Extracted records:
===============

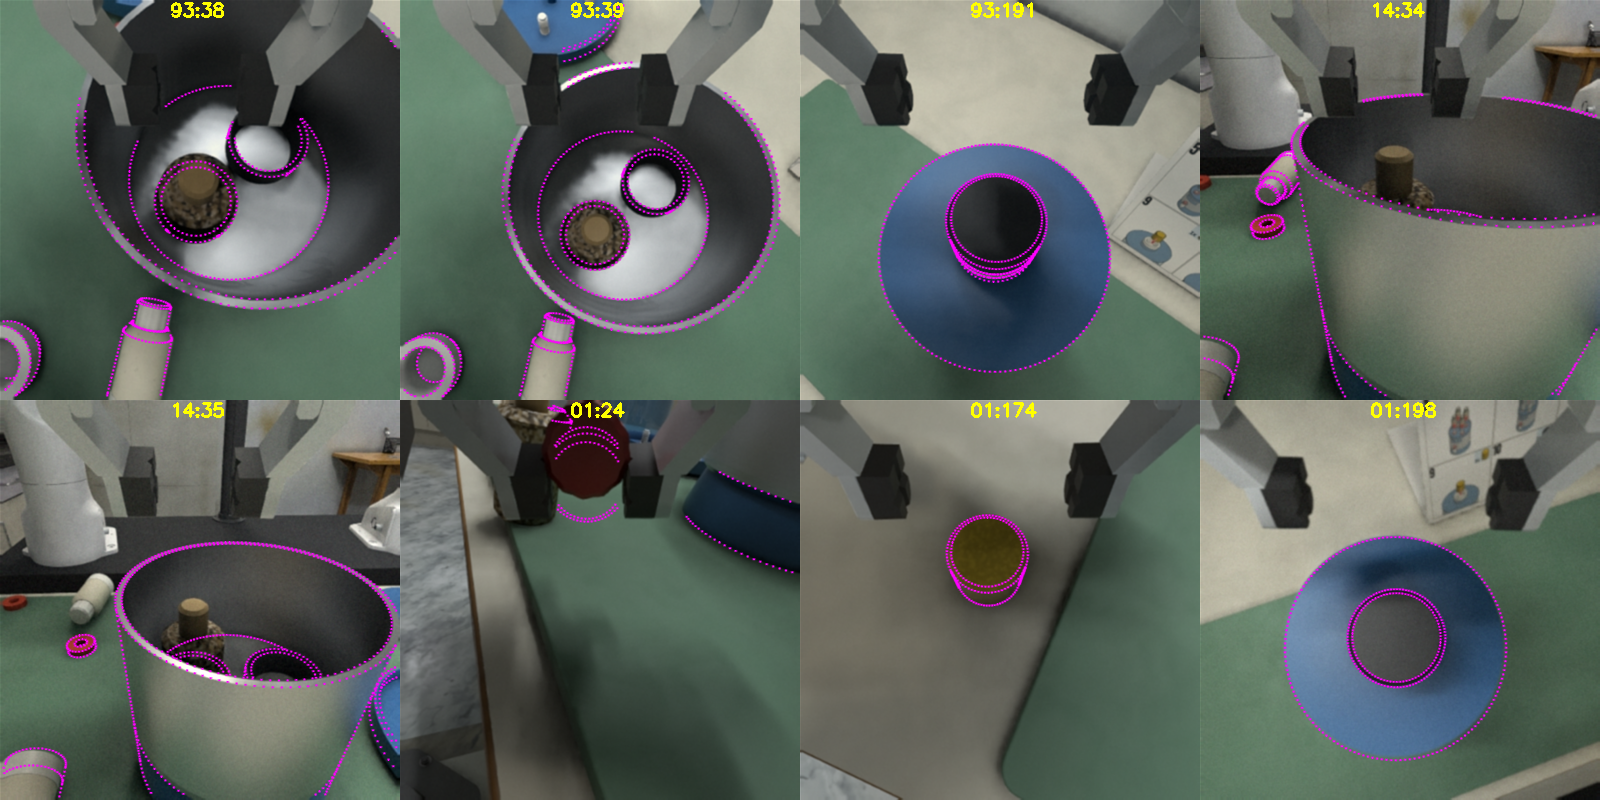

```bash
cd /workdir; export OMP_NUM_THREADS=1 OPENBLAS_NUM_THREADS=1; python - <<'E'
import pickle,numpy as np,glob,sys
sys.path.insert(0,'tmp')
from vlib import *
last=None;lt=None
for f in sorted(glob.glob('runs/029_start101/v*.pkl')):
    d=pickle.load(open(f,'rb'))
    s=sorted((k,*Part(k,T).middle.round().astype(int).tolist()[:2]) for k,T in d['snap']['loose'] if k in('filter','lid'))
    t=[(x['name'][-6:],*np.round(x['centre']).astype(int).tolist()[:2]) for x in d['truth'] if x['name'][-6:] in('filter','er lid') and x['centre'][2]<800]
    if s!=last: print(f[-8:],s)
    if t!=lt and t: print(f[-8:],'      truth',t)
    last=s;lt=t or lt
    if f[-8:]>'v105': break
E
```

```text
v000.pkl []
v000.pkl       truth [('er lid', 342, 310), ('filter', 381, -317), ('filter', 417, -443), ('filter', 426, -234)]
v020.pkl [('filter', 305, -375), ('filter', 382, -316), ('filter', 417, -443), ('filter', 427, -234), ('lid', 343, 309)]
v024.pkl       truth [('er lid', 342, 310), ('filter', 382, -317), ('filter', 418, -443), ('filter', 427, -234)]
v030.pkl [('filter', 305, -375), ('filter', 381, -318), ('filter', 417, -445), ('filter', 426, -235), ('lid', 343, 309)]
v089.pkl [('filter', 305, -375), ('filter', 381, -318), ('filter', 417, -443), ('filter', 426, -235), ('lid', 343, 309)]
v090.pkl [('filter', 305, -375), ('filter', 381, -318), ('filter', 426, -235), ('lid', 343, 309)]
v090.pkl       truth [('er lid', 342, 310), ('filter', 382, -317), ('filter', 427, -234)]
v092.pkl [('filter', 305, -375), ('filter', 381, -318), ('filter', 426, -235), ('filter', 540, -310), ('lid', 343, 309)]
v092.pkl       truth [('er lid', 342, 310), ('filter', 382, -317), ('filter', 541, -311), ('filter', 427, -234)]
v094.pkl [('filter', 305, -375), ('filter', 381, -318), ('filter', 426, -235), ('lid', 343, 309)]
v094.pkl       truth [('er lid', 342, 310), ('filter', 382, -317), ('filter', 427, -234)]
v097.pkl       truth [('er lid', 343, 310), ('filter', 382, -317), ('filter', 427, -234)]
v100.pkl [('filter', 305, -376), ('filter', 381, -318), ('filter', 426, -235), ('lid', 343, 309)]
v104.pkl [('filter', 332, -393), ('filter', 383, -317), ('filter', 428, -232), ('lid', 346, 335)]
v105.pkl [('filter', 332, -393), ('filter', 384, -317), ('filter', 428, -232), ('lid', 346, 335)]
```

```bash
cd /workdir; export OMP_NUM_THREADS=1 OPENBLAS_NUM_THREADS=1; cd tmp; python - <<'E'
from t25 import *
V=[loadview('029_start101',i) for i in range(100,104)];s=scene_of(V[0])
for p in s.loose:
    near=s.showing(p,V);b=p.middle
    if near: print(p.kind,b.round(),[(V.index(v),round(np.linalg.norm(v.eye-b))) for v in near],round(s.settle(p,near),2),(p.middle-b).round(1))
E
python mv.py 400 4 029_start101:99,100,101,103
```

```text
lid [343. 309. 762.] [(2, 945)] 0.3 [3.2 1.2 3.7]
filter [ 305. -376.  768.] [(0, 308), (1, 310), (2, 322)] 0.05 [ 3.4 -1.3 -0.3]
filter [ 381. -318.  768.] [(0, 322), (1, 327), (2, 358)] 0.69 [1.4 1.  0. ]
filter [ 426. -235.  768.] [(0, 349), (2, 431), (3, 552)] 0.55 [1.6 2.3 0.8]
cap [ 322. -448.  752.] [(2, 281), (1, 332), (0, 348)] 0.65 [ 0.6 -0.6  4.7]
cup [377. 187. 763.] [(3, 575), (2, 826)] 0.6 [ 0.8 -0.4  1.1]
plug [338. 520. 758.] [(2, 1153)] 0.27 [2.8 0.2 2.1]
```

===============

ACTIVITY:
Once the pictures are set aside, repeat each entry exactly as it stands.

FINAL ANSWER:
```bash
cd /workdir; export OMP_NUM_THREADS=1 OPENBLAS_NUM_THREADS=1; python - <<'E'
import pickle,numpy as np,glob,sys
sys.path.insert(0,'tmp')
from vlib import *
last=None;lt=None
for f in sorted(glob.glob('runs/029_start101/v*.pkl')):
    d=pickle.load(open(f,'rb'))
    s=sorted((k,*Part(k,T).middle.round().astype(int).tolist()[:2]) for k,T in d['snap']['loose'] if k in('filter','lid'))
    t=[(x['name'][-6:],*np.round(x['centre']).astype(int).tolist()[:2]) for x in d['truth'] if x['name'][-6:] in('filter','er lid') and x['centre'][2]<800]
    if s!=last: print(f[-8:],s)
    if t!=lt and t: print(f[-8:],'      truth',t)
    last=s;lt=t or lt
    if f[-8:]>'v105': break
E
```

```text
v000.pkl []
v000.pkl       truth [('er lid', 342, 310), ('filter', 381, -317), ('filter', 417, -443), ('filter', 426, -234)]
v020.pkl [('filter', 305, -375), ('filter', 382, -316), ('filter', 417, -443), ('filter', 427, -234), ('lid', 343, 309)]
v024.pkl       truth [('er lid', 342, 310), ('filter', 382, -317), ('filter', 418, -443), ('filter', 427, -234)]
v030.pkl [('filter', 305, -375), ('filter', 381, -318), ('filter', 417, -445), ('filter', 426, -235), ('lid', 343, 309)]
v089.pkl [('filter', 305, -375), ('filter', 381, -318), ('filter', 417, -443), ('filter', 426, -235), ('lid', 343, 309)]
v090.pkl [('filter', 305, -375), ('filter', 381, -318), ('filter', 426, -235), ('lid', 343, 309)]
v090.pkl       truth [('er lid', 342, 310), ('filter', 382, -317), ('filter', 427, -234)]
v092.pkl [('filter', 305, -375), ('filter', 381, -318), ('filter', 426, -235), ('filter', 540, -310), ('lid', 343, 309)]
v092.pkl       truth [('er lid', 342, 310), ('filter', 382, -317), ('filter', 541, -311), ('filter', 427, -234)]
v094.pkl [('filter', 305, -375), ('filter', 381, -318), ('filter', 426, -235), ('lid', 343, 309)]
v094.pkl       truth [('er lid', 342, 310), ('filter', 382, -317), ('filter', 427, -234)]
v097.pkl       truth [('er lid', 343, 310), ('filter', 382, -317), ('filter', 427, -234)]
v100.pkl [('filter', 305, -376), ('filter', 381, -318), ('filter', 426, -235), ('lid', 343, 309)]
v104.pkl [('filter', 332, -393), ('filter', 383, -317), ('filter', 428, -232), ('lid', 346, 335)]
v105.pkl [('filter', 332, -393), ('filter', 384, -317), ('filter', 428, -232), ('lid', 346, 335)]
```

```bash
cd /workdir; export OMP_NUM_THREADS=1 OPENBLAS_NUM_THREADS=1; cd tmp; python - <<'E'
from t25 import *
V=[loadview('029_start101',i) for i in range(100,104)];s=scene_of(V[0])
for p in s.loose:
    near=s.showing(p,V);b=p.middle
    if near: print(p.kind,b.round(),[(V.index(v),round(np.linalg.norm(v.eye-b))) for v in near],round(s.settle(p,near),2),(p.middle-b).round(1))
E
python mv.py 400 4 029_start101:99,100,101,103
```

```text
lid [343. 309. 762.] [(2, 945)] 0.3 [3.2 1.2 3.7]
filter [ 305. -376.  768.] [(0, 308), (1, 310), (2, 322)] 0.05 [ 3.4 -1.3 -0.3]
filter [ 381. -318.  768.] [(0, 322), (1, 327), (2, 358)] 0.69 [1.4 1.  0. ]
filter [ 426. -235.  768.] [(0, 349), (2, 431), (3, 552)] 0.55 [1.6 2.3 0.8]
cap [ 322. -448.  752.] [(2, 281), (1, 332), (0, 348)] 0.65 [ 0.6 -0.6  4.7]
cup [377. 187. 763.] [(3, 575), (2, 826)] 0.6 [ 0.8 -0.4  1.1]
plug [338. 520. 758.] [(2, 1153)] 0.27 [2.8 0.2 2.1]
```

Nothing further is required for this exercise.